Seria de fato estranho que alguém como Marx formulasse um conceito-chave como o valor sem incorporar em seu interior a possibilidade de sua negação. Certas leituras de Marx dão muito peso a influência da “negação da negação” hegeliana em seu pensamento. Ele certamente não era contra “flertar” (como ele mesmo disse) com as formulações hegelianas. A mente burguesa da época, assim como hoje, considerava a dialética um “escândalo”, um “horror”, porque a dialética “inclui, ao mesmo tempo, a intelecção de sua negação, de seu necessário perecimento. Além disso, apreende toda forma desenvolvida no fluxo do movimento, portanto, incluindo o seu lado transitório”4.
O valor em Marx existe apenas em relação ao antivalor. Embora essa formulação possa soar estranha, vale lembrar que os físicos de hoje se respaldam na relação entre matéria e antimatéria para interpretar processos físicos fundamentais. Marx cita com frequência paralelos entre seus esquemas teóricos e aqueles encontrados nas ciências naturais. Se essa analogia estivesse disponível na época, ele provavelmente se teria valido dela. As leis evolutivas do capital repousam sobre o desdobramento da relação entre valor e antivalor de maneira semelhante à forma como as leis da física repousam sobre as relações entre matéria e antimatéria. Essa oposição existe até mesmo no ato de troca, na medida em que uma mercadoria precisa ser valor de uso para o comprador e um não valor de uso para o vendedor. Ou, como Marx afirma mais filosoficamente nos Grundrisse: “Como constitui a base do capital e, portanto, necessariamente só existe por meio da troca por equivalente, o valor repele necessariamente a si mesmo [...]. A repulsão recíproca dos capitais já está contida no capital como valor de troca realizado”5.
Não há nada místico nem obscuro na negação do valor no momento da realização.
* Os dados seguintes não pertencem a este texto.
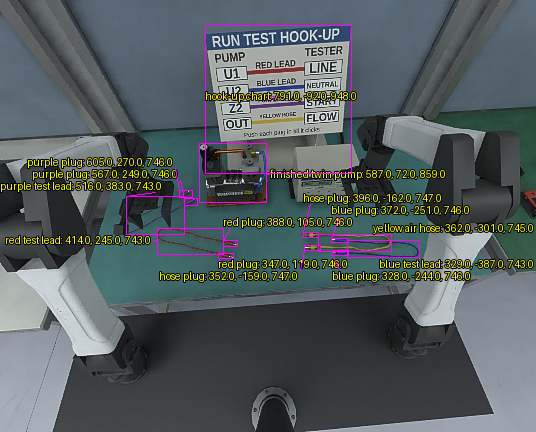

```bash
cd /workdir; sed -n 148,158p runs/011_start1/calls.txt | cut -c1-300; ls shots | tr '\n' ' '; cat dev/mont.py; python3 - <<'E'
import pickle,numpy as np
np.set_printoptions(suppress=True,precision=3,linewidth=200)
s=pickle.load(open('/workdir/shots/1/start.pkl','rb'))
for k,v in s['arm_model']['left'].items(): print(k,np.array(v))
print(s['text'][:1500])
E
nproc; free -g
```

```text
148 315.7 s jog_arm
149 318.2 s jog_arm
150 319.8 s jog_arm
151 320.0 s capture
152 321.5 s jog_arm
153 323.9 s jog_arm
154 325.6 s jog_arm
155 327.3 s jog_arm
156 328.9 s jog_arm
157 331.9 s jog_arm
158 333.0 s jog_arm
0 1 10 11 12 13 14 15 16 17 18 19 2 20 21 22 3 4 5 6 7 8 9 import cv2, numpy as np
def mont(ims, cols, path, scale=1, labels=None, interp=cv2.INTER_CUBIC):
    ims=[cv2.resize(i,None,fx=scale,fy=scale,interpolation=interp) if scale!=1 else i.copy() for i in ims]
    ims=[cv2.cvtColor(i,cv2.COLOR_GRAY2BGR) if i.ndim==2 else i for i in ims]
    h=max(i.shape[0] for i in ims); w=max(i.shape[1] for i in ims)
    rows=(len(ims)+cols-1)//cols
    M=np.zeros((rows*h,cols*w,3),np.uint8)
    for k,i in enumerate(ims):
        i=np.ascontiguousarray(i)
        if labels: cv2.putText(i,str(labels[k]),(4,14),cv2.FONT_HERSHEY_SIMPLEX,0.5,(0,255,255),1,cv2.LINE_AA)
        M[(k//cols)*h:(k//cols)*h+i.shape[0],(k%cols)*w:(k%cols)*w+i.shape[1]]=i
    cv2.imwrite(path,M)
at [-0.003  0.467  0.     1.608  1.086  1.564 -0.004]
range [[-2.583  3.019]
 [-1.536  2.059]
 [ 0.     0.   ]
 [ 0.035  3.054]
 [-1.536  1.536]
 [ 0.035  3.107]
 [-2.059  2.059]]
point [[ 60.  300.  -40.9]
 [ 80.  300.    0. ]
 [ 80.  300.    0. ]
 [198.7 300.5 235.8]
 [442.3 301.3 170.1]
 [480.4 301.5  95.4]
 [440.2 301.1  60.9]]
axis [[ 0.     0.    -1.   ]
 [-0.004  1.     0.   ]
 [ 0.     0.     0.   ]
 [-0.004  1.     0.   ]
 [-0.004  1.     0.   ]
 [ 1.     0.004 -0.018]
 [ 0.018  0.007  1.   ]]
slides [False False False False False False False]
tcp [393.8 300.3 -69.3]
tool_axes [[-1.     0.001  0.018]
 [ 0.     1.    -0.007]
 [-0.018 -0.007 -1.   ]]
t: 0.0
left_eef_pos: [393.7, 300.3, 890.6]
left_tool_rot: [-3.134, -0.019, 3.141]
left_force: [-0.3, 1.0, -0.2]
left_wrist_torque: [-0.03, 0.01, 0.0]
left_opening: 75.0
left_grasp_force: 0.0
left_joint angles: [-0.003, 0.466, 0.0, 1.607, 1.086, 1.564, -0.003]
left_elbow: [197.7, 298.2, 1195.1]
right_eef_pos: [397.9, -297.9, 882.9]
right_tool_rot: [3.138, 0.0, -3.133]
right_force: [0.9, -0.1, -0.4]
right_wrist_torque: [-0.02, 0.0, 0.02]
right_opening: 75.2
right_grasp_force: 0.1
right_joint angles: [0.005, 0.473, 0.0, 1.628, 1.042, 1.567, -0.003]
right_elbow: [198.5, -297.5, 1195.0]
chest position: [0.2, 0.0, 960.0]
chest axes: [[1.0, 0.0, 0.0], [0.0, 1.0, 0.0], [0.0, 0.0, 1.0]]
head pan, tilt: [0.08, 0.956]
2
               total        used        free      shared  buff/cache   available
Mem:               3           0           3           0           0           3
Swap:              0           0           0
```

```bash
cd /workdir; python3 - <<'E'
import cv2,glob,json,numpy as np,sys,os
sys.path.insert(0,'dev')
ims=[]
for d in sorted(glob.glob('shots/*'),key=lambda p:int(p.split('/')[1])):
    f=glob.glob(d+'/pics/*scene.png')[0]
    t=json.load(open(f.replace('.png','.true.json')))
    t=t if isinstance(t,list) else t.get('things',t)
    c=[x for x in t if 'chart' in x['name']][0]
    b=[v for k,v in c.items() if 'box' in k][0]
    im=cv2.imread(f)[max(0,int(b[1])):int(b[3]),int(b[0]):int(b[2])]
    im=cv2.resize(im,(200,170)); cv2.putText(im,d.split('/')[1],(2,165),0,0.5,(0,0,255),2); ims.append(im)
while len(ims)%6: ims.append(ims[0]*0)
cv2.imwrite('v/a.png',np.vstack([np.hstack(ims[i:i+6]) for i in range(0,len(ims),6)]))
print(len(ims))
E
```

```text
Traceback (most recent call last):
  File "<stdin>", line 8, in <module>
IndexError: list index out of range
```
Todos os capitalistas sabem que o sucesso de sua empreitada só está garantido quando a mercadoria foi vendida por um valor monetário mais elevado do que aquele gasto com salários e meios de produção. Se não conseguirem isso, deixam de ser capitalistas. O valor que imaginavam ter após colocar trabalhadores assalariados para fabricar uma mercadoria não se materializaria. Mas o conceito de antivalor tem um papel mais onipresente do que esse. No mundo de Marx, o antivalor não é um acidente infeliz, o resultado de um erro de cálculo, e sim uma caraterística intrínseca e profunda da própria natureza do capital: “se por meio do processo de produção o capital é reproduzido como valor e valor novo, ele é ao mesmo tempo posto como não valor, como algo que primeiro tem de ser valorizado pela troca6. Tanto a perspectiva quanto a realidade do antivalor estão sempre lá. O antivalor precisa ser superado — resgatado, por assim dizer — para que a produção de valor sobreviva às fainas da circulação.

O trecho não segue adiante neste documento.